「ウィーンから遠く離れたアフリカの地で授受されるマリア・テレジア銀貨の存在は、それ自体は特殊な事例でありながら、なぜ貨幣は受け取られるのか」と黒田氏は問いかけます。そしてその最大の原因は鋳造権の譲渡にあったとされます。オーストリア政府は第一次世界大戦によって中東方面への権益を失いました。そこでこの銀貨の鋳造によって差益の見込まれる同貨鋳造権を譲渡したのでありました。それが実現したのは1935年でした。すなわち、イタリアのムッソリーニ政権がエチオピア侵攻を開始したとき、当のエチオピアの準法定貨はマリア・テレジア銀貨でムッソリーニ政権はその鋳造権をウィーンより譲り受けたのでした。
イギリスでも、いまやオーストリアの自国内で流通していない通貨を、他国が発行するのに対しオーストリアが制限する論拠はないとの見解を持ってはいましたが、当時はオーストリアの主権侵害にあたるというオーストリア政府の立場を尊重して見送られました。
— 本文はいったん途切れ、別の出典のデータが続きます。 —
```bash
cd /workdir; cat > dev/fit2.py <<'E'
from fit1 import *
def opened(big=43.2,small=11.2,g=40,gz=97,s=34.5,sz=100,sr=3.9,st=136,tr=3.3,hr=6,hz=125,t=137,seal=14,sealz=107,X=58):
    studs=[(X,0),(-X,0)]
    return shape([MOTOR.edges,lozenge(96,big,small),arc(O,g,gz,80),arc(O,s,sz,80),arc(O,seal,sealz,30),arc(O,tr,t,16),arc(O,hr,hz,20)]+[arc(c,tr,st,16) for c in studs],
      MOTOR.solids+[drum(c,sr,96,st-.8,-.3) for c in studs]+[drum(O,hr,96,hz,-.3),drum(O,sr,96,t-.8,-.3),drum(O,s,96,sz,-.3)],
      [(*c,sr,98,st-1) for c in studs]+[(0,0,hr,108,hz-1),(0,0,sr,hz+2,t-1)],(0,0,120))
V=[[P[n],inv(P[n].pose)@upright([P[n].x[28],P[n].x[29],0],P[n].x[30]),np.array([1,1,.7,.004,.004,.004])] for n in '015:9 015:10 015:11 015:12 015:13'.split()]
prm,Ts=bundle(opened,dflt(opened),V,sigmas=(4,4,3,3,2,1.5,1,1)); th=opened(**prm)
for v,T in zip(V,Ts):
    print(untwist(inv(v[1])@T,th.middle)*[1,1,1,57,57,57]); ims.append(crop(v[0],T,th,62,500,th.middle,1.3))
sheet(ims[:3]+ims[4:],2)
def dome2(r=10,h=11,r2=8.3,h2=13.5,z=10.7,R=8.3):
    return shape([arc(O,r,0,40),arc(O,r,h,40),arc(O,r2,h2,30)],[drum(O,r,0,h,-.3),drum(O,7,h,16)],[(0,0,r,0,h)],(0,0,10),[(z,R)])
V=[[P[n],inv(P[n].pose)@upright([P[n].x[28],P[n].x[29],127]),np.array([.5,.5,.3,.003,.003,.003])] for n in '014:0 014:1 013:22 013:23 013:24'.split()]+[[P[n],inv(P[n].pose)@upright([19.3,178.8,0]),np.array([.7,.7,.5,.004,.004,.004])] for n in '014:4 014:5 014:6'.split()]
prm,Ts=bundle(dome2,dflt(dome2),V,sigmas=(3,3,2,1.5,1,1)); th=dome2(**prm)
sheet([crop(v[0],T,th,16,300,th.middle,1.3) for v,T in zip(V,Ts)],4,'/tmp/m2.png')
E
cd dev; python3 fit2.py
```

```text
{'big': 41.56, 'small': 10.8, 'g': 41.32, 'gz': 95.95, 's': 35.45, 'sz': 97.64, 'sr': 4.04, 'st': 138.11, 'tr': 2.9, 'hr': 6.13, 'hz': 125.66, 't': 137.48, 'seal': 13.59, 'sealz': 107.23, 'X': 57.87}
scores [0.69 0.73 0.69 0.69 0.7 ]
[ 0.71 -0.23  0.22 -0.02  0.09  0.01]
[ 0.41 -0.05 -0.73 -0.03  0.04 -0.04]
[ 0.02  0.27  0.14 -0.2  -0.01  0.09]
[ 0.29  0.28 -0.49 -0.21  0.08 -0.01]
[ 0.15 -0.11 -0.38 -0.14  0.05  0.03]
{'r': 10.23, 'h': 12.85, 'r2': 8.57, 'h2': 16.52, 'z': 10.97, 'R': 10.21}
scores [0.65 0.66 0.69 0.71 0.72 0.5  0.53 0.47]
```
が、結局イギリス、フランス、ベルギーが1936年前後からマリア・テレジア銀貨の鋳造を開始することになってしまいます。フランスの見解はもっと大胆で、本来の固有の鋳造権者が鋳造権を放棄した以上、もはやその銀貨はどこの国にも帰属せず、「交換の手段として使用されているメダルにすぎない」というものでした。
では一体なぜマリア・テレジア銀貨が選好されたのでしょうか。そこに含有される銀そのもの自体に求めることはできないのです。なぜならこの銀貨よりより純分の高い通貨は存在し広く流通していたからであります(例えばルピー銀貨)。著者の結論はこうです。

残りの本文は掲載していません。